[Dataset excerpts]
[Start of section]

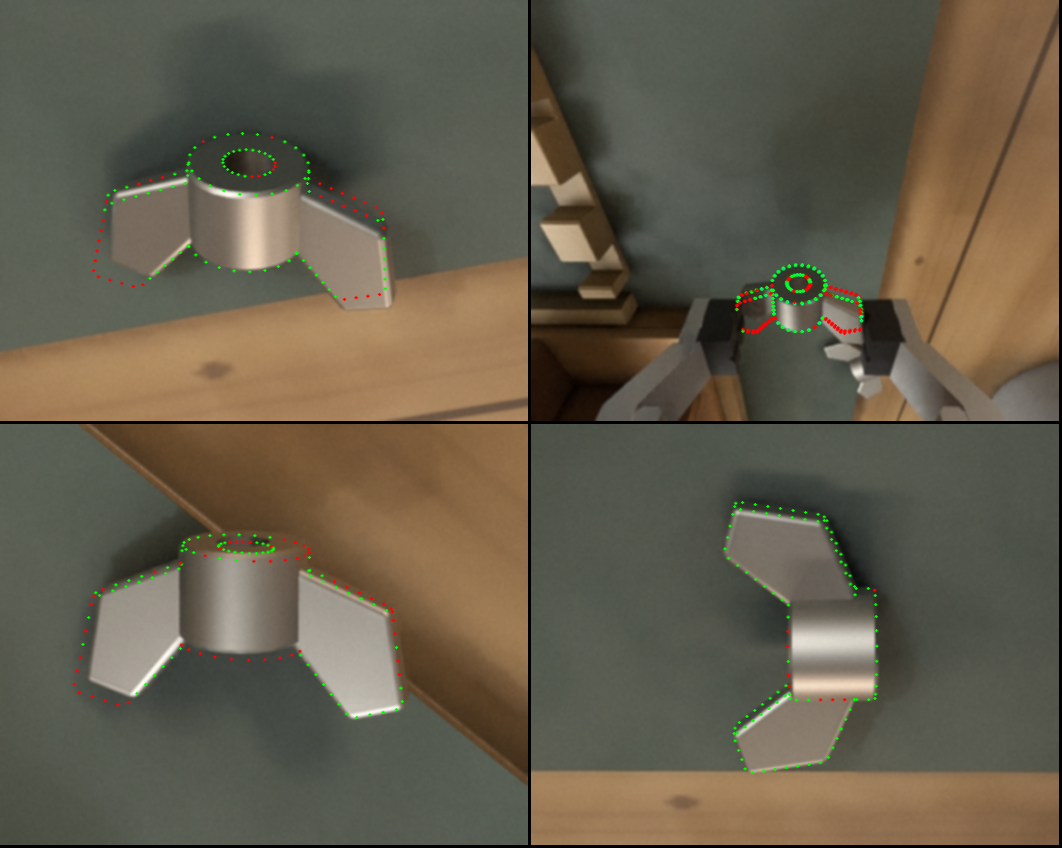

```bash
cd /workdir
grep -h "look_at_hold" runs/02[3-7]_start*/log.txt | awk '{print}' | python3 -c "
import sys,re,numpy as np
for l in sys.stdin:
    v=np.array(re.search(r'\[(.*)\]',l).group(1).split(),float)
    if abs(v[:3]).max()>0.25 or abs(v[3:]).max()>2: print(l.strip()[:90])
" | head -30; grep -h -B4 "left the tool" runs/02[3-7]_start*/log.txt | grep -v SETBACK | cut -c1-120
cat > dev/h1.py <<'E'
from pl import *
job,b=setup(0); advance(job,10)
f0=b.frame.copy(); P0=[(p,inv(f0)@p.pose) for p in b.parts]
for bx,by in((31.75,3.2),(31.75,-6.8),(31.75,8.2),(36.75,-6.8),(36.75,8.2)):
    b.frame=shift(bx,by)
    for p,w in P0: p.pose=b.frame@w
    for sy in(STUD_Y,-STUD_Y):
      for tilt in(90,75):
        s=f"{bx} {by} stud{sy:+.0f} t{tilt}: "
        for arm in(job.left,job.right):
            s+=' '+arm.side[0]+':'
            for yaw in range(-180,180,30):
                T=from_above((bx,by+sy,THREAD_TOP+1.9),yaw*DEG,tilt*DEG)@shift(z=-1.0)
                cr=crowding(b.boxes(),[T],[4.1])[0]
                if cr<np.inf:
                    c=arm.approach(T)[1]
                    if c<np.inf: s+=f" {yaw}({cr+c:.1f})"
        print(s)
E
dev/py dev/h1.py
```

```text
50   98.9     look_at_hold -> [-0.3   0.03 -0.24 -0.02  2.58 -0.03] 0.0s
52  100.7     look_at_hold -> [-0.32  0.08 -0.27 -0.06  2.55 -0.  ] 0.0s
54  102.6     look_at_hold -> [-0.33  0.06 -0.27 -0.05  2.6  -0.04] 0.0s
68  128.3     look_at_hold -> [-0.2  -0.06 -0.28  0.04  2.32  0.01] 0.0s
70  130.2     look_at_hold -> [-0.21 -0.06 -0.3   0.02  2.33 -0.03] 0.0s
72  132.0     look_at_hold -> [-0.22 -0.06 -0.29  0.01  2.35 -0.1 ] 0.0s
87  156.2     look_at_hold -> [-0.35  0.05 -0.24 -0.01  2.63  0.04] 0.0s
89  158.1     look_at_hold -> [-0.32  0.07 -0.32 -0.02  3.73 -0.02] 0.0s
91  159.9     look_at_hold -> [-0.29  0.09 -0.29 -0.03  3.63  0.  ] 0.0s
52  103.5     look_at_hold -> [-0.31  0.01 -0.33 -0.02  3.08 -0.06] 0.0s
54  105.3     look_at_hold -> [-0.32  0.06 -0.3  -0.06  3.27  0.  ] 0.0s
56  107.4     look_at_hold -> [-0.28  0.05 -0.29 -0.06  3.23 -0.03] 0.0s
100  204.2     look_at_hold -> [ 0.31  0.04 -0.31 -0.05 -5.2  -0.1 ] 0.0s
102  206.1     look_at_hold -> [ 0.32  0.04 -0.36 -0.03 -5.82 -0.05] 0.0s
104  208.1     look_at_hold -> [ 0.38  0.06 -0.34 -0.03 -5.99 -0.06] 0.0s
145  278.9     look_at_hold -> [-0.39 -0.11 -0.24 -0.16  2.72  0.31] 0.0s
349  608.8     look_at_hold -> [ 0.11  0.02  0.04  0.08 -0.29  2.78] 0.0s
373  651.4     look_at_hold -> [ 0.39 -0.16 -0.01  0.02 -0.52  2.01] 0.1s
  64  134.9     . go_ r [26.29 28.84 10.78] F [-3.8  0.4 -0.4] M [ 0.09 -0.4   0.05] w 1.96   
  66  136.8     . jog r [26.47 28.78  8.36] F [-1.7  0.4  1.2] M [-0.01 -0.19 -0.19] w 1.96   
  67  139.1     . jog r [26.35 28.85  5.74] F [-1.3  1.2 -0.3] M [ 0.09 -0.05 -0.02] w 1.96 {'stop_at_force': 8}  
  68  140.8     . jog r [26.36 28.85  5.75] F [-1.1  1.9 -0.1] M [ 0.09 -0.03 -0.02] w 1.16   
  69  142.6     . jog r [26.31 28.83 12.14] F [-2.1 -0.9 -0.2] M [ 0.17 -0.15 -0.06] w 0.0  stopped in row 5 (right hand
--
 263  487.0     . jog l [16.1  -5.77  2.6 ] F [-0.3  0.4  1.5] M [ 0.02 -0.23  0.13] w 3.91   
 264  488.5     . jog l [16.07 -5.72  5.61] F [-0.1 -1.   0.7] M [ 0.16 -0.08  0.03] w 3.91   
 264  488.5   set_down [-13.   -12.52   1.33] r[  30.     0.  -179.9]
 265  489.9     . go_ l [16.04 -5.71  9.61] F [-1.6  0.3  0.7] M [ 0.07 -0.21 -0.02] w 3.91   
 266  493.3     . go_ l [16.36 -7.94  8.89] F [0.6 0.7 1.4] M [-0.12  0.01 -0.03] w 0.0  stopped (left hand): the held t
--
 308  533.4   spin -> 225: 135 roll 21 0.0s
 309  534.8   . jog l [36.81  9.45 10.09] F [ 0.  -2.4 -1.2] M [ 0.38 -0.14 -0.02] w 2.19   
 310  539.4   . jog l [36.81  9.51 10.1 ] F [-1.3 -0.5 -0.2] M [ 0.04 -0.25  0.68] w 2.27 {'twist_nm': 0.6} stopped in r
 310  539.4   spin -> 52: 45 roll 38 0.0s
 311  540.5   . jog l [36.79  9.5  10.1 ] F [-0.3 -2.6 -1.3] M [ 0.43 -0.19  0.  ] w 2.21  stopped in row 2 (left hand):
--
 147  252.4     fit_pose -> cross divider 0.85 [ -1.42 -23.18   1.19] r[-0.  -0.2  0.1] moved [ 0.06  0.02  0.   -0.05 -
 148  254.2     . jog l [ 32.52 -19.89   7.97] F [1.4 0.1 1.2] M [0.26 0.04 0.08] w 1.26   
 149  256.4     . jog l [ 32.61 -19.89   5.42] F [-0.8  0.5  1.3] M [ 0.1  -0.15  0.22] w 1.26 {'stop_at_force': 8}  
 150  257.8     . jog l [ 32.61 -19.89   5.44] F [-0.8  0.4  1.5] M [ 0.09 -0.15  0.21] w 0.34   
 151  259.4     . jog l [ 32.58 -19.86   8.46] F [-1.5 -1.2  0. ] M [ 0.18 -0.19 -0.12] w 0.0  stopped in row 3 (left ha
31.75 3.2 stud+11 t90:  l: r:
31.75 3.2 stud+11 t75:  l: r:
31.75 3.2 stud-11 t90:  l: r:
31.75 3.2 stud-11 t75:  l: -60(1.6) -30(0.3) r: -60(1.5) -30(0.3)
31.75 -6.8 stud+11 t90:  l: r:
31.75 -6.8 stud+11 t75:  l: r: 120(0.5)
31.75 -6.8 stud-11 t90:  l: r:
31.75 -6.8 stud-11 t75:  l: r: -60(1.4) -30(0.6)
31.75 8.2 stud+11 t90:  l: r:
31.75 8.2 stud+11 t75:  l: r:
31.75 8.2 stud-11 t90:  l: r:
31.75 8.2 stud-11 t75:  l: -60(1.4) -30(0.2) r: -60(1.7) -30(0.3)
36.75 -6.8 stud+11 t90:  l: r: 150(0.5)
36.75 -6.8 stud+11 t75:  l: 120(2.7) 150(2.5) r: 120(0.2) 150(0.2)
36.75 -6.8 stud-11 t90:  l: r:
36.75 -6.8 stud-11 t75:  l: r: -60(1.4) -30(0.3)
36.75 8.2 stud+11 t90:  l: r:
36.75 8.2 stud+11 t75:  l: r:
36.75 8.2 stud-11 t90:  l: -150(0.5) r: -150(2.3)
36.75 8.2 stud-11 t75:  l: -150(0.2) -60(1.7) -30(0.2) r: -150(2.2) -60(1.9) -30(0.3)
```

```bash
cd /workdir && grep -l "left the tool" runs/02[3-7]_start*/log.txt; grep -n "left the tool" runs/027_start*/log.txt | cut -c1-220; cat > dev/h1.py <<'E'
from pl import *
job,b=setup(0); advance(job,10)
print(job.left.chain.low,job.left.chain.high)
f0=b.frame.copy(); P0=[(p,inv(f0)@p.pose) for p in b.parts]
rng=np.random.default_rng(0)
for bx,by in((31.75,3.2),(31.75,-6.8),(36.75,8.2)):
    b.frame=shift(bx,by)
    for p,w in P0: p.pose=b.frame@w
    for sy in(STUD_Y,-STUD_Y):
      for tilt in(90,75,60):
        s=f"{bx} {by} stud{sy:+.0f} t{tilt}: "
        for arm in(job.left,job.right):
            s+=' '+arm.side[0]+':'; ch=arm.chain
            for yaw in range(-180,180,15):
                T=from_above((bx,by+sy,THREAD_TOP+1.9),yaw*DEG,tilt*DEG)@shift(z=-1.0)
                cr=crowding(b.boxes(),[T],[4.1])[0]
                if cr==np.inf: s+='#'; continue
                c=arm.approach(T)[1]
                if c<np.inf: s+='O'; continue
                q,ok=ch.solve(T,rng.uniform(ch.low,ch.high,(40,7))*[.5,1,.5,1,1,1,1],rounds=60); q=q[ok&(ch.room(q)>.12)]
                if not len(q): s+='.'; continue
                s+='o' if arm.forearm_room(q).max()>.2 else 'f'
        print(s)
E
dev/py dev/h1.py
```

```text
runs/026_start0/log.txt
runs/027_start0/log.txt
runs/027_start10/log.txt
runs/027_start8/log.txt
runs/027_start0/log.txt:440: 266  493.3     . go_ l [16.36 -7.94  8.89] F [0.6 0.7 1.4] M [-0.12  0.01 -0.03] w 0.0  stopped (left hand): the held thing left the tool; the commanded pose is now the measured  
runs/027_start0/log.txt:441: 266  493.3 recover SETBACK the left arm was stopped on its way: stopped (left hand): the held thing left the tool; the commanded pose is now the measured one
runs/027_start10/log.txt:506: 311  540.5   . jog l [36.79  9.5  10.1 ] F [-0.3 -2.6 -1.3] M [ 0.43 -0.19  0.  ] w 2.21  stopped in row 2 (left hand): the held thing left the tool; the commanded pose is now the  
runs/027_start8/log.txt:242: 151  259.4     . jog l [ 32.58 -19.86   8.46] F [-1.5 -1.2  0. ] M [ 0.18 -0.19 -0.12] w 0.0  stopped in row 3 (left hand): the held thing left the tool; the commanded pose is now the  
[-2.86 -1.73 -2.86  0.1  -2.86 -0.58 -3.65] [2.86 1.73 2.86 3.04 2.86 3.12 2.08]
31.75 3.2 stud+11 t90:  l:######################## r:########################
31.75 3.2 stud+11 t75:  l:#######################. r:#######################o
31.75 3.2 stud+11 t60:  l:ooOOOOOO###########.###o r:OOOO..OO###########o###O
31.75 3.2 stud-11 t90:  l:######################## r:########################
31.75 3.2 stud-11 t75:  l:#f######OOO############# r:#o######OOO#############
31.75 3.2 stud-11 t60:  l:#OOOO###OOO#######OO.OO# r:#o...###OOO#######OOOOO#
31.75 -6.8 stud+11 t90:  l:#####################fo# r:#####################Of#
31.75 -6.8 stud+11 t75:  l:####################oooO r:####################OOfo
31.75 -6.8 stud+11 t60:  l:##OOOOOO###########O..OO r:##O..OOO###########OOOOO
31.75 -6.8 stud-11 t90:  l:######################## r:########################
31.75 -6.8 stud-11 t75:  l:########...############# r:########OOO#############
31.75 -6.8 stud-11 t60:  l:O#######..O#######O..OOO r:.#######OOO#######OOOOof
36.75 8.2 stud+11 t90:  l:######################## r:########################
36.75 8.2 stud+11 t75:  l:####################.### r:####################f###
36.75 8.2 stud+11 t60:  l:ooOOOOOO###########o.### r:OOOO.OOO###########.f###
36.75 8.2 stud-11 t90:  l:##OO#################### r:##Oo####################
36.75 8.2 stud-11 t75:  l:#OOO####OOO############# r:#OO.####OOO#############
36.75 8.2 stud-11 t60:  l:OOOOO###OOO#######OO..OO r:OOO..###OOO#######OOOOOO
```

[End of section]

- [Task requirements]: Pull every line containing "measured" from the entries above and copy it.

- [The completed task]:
runs/027_start0/log.txt:440: 266  493.3     . go_ l [16.36 -7.94  8.89] F [0.6 0.7 1.4] M [-0.12  0.01 -0.03] w 0.0  stopped (left hand): the held thing left the tool; the commanded pose is now the measured  
runs/027_start0/log.txt:441: 266  493.3 recover SETBACK the left arm was stopped on its way: stopped (left hand): the held thing left the tool; the commanded pose is now the measured one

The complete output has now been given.